Laser scanning confocal microscopy of OB; Cx43 and β-Tubulin were revealed with an Alexa Fluor^® 488 (Cx43) and 568 (β-tubulin) conjugated antibody (green and red respectively), while nuclei were stained with DAPI (blue) (magnification 63×). The scale bar indicates 10 µm and the orthogonal views (yellow dashed lines) were obtained using Fiji software (ImageJ 1.51).

Figure 4

(A). Gene expression of GJA1 in CH treated with synovial fluid (SF50%) for 1 day analyzed using real-time PCR. Data (n = 4 independent experiments/donors, each indicated by distinct dots) are expressed as 2^−ΔΔCt (TBP was used as a housekeeping gene). (B). Expression of Cx43 in CH treated with SF50% for 3 days analyzed using Western blot. A representative immunoblot is shown. Specific bands were quantified through Image Lab Software v 6.1 (Bio-Rad, Milan, Italy) and data (n = 4 independent experiments) were normalized on ACTB and expressed as relative values (CTR = 1). Data are shown as mean ± SD. Statistical analysis was performed using paired t-test. Significance vs. CTR is shown as * p ≤ 0.05 and *** p < 0.001.

Figure 5

(A,B). Expression of Cx43 in cartilage explants treated with TNFα (A) or SF50% (B) for 3 days analyzed using Western blot. Representative immunoblots are shown.
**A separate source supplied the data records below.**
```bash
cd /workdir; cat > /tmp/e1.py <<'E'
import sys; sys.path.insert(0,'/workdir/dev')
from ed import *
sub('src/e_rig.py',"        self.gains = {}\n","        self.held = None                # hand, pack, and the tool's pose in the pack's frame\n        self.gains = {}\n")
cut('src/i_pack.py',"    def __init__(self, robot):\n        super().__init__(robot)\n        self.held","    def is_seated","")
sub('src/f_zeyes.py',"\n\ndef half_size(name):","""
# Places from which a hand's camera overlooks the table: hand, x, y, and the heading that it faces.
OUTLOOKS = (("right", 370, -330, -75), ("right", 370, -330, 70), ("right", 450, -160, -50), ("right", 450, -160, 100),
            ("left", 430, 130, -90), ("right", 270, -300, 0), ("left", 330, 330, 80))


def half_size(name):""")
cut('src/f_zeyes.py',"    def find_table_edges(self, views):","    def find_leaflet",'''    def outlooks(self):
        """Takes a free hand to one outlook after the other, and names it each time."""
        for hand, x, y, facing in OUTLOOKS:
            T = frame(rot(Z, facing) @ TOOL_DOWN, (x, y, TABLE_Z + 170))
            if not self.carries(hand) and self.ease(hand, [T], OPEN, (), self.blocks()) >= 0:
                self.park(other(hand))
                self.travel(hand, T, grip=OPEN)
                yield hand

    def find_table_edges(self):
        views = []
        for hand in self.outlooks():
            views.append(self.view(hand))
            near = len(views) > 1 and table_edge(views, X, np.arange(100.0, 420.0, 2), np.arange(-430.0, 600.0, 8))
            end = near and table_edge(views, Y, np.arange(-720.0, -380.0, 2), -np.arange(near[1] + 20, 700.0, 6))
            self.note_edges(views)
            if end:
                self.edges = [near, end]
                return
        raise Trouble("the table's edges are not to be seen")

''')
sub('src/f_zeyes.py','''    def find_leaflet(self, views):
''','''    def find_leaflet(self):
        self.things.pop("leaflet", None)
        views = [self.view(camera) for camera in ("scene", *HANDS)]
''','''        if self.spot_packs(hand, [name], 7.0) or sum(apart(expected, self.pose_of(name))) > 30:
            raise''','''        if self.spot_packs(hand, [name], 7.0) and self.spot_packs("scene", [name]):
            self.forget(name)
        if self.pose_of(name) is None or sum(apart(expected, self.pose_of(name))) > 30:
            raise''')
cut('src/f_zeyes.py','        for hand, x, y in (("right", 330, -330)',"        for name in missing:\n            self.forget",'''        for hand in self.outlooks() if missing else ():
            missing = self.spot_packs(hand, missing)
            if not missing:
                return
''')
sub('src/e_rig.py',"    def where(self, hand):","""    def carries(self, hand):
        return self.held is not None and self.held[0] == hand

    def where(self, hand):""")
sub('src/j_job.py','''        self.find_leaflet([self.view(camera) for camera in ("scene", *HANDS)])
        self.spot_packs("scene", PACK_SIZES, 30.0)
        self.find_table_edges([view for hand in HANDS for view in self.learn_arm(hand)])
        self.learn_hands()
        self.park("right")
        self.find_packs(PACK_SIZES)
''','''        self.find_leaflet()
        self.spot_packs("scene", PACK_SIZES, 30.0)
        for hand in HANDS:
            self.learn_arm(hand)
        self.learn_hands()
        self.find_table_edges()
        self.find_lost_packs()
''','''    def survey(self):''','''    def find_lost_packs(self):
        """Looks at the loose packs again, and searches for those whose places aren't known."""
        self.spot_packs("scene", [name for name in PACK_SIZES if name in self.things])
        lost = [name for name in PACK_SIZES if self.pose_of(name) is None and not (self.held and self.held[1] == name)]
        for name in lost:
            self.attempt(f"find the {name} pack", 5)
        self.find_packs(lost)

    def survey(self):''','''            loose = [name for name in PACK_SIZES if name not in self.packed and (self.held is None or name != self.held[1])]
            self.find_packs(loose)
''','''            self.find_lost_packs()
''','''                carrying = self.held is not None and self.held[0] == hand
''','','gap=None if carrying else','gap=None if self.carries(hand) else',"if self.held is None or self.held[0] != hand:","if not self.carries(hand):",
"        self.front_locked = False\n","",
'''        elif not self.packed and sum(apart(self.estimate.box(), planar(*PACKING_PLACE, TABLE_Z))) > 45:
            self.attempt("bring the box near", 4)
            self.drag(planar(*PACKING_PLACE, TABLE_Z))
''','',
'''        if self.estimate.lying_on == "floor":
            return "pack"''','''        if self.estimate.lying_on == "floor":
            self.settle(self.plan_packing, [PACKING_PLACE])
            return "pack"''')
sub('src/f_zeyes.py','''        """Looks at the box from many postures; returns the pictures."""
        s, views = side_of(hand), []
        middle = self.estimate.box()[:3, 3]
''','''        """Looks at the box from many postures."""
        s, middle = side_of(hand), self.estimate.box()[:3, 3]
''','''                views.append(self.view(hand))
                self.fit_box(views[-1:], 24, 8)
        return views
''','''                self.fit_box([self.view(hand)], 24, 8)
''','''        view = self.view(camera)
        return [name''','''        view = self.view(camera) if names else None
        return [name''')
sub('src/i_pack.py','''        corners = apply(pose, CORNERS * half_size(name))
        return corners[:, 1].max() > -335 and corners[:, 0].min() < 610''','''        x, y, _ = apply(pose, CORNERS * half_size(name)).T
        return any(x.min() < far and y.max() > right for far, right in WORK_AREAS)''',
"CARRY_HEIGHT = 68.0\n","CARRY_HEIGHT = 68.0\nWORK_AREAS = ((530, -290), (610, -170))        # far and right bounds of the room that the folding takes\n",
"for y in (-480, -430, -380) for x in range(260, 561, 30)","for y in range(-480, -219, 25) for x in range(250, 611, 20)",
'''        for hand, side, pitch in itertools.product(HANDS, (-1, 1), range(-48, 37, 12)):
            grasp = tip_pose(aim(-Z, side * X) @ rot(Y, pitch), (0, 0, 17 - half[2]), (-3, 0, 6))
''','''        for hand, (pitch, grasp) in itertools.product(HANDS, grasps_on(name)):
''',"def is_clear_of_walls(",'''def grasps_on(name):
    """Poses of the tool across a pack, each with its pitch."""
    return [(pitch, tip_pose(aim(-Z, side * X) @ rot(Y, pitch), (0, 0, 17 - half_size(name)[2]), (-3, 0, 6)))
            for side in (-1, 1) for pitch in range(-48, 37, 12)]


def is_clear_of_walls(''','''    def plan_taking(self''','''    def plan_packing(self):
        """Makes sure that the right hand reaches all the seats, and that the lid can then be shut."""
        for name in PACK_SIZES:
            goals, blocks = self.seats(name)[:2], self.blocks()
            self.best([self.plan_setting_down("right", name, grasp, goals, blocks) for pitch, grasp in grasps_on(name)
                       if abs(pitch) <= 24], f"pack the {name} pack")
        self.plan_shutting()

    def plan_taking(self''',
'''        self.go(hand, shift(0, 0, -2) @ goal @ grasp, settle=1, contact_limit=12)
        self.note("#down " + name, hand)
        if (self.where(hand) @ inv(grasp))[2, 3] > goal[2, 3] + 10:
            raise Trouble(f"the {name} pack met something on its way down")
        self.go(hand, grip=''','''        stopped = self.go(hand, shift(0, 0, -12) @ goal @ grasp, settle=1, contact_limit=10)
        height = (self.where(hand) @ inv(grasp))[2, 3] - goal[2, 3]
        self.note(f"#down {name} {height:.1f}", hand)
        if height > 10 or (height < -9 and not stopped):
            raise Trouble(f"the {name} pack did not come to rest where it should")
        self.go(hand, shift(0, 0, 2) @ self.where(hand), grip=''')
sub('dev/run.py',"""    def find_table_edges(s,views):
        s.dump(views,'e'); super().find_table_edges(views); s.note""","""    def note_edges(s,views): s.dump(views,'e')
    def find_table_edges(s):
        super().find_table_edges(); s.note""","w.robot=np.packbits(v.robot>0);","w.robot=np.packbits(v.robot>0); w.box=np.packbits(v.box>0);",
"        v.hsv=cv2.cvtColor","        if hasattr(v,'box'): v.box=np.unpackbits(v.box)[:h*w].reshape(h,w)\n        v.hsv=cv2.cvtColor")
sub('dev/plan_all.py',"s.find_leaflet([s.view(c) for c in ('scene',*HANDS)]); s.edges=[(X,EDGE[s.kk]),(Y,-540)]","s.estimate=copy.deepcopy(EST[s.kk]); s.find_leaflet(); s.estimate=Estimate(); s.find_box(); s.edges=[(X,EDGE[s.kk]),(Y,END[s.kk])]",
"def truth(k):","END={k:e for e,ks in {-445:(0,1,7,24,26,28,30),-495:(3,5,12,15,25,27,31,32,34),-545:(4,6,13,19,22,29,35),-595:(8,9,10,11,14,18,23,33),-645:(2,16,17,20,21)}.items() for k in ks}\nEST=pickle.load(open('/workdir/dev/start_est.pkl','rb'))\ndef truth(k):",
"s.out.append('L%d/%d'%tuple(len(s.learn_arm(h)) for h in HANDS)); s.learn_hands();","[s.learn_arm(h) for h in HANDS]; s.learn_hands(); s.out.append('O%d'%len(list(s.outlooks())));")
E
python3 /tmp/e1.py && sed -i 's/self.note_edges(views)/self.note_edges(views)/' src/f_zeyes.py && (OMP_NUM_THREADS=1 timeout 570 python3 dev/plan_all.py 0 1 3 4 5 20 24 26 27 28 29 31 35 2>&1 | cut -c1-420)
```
Specific bands were quantified through Image Lab Software v 6.1 (Bio-Rad, Milan, Italy) and data (n = 8 and n = 5 independent experiments/donors, each indicated by distinct dots) were normalized on ACTB and expressed as relative values (CTR = 1). Data are shown as mean ± SD. Statistical analysis was performed using paired t-test. Significance vs. CTR is shown as * p ≤ 0.05.